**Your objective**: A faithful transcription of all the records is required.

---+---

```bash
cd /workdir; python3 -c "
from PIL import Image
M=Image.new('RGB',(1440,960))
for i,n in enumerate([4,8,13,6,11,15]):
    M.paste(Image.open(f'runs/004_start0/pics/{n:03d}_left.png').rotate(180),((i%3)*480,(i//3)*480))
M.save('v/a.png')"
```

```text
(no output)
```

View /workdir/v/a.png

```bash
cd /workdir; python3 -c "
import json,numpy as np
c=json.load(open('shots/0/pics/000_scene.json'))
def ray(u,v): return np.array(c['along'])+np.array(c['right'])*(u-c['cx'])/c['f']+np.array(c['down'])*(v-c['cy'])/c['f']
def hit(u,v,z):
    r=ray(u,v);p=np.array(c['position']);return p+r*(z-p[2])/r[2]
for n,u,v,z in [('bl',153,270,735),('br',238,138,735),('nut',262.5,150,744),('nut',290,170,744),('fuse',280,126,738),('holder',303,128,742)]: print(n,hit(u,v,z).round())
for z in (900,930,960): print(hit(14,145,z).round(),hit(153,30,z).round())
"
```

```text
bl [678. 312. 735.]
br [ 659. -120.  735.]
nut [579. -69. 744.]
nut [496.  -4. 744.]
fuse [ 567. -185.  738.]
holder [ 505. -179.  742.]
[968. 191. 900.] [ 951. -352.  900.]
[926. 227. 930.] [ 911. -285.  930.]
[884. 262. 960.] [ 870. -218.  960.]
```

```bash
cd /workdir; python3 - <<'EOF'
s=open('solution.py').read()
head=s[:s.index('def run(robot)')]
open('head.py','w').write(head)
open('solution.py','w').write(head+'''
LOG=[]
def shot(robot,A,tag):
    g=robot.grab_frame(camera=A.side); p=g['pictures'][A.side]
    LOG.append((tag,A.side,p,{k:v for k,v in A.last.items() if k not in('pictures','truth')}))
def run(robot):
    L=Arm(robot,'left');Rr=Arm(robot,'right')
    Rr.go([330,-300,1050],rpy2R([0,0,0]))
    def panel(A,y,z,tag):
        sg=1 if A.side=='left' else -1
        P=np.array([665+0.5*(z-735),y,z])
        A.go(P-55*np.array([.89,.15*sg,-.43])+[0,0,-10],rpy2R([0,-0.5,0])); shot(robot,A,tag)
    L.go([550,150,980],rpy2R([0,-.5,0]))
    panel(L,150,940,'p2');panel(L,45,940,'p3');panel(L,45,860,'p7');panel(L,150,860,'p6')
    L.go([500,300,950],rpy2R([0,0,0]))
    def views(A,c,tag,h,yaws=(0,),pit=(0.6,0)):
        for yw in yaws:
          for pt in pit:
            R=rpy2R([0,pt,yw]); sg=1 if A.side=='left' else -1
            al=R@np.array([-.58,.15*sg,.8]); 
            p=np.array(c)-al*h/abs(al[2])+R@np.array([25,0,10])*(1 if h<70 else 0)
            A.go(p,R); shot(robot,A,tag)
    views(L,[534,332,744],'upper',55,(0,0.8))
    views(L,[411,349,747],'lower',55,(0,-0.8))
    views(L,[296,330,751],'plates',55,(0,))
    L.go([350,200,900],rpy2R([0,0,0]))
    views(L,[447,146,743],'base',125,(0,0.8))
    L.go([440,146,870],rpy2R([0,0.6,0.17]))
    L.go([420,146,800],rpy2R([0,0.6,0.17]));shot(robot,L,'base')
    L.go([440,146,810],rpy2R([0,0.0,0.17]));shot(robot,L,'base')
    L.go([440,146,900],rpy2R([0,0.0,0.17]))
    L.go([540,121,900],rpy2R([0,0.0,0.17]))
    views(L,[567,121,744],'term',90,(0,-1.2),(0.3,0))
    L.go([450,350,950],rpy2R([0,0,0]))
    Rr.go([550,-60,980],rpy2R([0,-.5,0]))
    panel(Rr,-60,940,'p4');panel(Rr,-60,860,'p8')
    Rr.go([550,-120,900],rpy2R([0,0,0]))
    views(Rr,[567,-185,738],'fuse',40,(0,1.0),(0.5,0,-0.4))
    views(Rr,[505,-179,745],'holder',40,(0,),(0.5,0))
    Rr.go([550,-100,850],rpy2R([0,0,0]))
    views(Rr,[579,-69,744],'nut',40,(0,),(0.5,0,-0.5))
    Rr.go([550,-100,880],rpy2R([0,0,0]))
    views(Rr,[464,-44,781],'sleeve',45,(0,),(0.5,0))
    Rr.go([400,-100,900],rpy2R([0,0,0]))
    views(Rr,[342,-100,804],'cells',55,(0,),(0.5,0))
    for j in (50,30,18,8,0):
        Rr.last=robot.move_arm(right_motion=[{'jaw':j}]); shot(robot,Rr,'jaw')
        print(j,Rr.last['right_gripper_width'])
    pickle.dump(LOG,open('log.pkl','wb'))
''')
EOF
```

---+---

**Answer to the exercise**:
```bash
cd /workdir; python3 -c "
from PIL import Image
M=Image.new('RGB',(1440,960))
for i,n in enumerate([4,8,13,6,11,15]):
    M.paste(Image.open(f'runs/004_start0/pics/{n:03d}_left.png').rotate(180),((i%3)*480,(i//3)*480))
M.save('v/a.png')"
```

```text
(no output)
```

View /workdir/v/a.png

```bash
cd /workdir; python3 -c "
import json,numpy as np
c=json.load(open('shots/0/pics/000_scene.json'))
def ray(u,v): return np.array(c['along'])+np.array(c['right'])*(u-c['cx'])/c['f']+np.array(c['down'])*(v-c['cy'])/c['f']
def hit(u,v,z):
    r=ray(u,v);p=np.array(c['position']);return p+r*(z-p[2])/r[2]
for n,u,v,z in [('bl',153,270,735),('br',238,138,735),('nut',262.5,150,744),('nut',290,170,744),('fuse',280,126,738),('holder',303,128,742)]: print(n,hit(u,v,z).round())
for z in (900,930,960): print(hit(14,145,z).round(),hit(153,30,z).round())
"
```

```text
bl [678. 312. 735.]
br [ 659. -120.  735.]
nut [579. -69. 744.]
nut [496.  -4. 744.]
fuse [ 567. -185.  738.]
holder [ 505. -179.  742.]
[968. 191. 900.] [ 951. -352.  900.]
[926. 227. 930.] [ 911. -285.  930.]
[884. 262. 960.] [ 870. -218.  960.]
```

```bash
cd /workdir; python3 - <<'EOF'
s=open('solution.py').read()
head=s[:s.index('def run(robot)')]
open('head.py','w').write(head)
open('solution.py','w').write(head+'''
LOG=[]
def shot(robot,A,tag):
    g=robot.grab_frame(camera=A.side); p=g['pictures'][A.side]
    LOG.append((tag,A.side,p,{k:v for k,v in A.last.items() if k not in('pictures','truth')}))
def run(robot):
    L=Arm(robot,'left');Rr=Arm(robot,'right')
    Rr.go([330,-300,1050],rpy2R([0,0,0]))
    def panel(A,y,z,tag):
        sg=1 if A.side=='left' else -1
        P=np.array([665+0.5*(z-735),y,z])
        A.go(P-55*np.array([.89,.15*sg,-.43])+[0,0,-10],rpy2R([0,-0.5,0])); shot(robot,A,tag)
    L.go([550,150,980],rpy2R([0,-.5,0]))
    panel(L,150,940,'p2');panel(L,45,940,'p3');panel(L,45,860,'p7');panel(L,150,860,'p6')
    L.go([500,300,950],rpy2R([0,0,0]))
    def views(A,c,tag,h,yaws=(0,),pit=(0.6,0)):
        for yw in yaws:
          for pt in pit:
            R=rpy2R([0,pt,yw]); sg=1 if A.side=='left' else -1
            al=R@np.array([-.58,.15*sg,.8]); 
            p=np.array(c)-al*h/abs(al[2])+R@np.array([25,0,10])*(1 if h<70 else 0)
            A.go(p,R); shot(robot,A,tag)
    views(L,[534,332,744],'upper',55,(0,0.8))
    views(L,[411,349,747],'lower',55,(0,-0.8))
    views(L,[296,330,751],'plates',55,(0,))
    L.go([350,200,900],rpy2R([0,0,0]))
    views(L,[447,146,743],'base',125,(0,0.8))
    L.go([440,146,870],rpy2R([0,0.6,0.17]))
    L.go([420,146,800],rpy2R([0,0.6,0.17]));shot(robot,L,'base')
    L.go([440,146,810],rpy2R([0,0.0,0.17]));shot(robot,L,'base')
    L.go([440,146,900],rpy2R([0,0.0,0.17]))
    L.go([540,121,900],rpy2R([0,0.0,0.17]))
    views(L,[567,121,744],'term',90,(0,-1.2),(0.3,0))
    L.go([450,350,950],rpy2R([0,0,0]))
    Rr.go([550,-60,980],rpy2R([0,-.5,0]))
    panel(Rr,-60,940,'p4');panel(Rr,-60,860,'p8')
    Rr.go([550,-120,900],rpy2R([0,0,0]))
    views(Rr,[567,-185,738],'fuse',40,(0,1.0),(0.5,0,-0.4))
    views(Rr,[505,-179,745],'holder',40,(0,),(0.5,0))
    Rr.go([550,-100,850],rpy2R([0,0,0]))
    views(Rr,[579,-69,744],'nut',40,(0,),(0.5,0,-0.5))
    Rr.go([550,-100,880],rpy2R([0,0,0]))
    views(Rr,[464,-44,781],'sleeve',45,(0,),(0.5,0))
    Rr.go([400,-100,900],rpy2R([0,0,0]))
    views(Rr,[342,-100,804],'cells',55,(0,),(0.5,0))
    for j in (50,30,18,8,0):
        Rr.last=robot.move_arm(right_motion=[{'jaw':j}]); shot(robot,Rr,'jaw')
        print(j,Rr.last['right_gripper_width'])
    pickle.dump(LOG,open('log.pkl','wb'))
''')
EOF
```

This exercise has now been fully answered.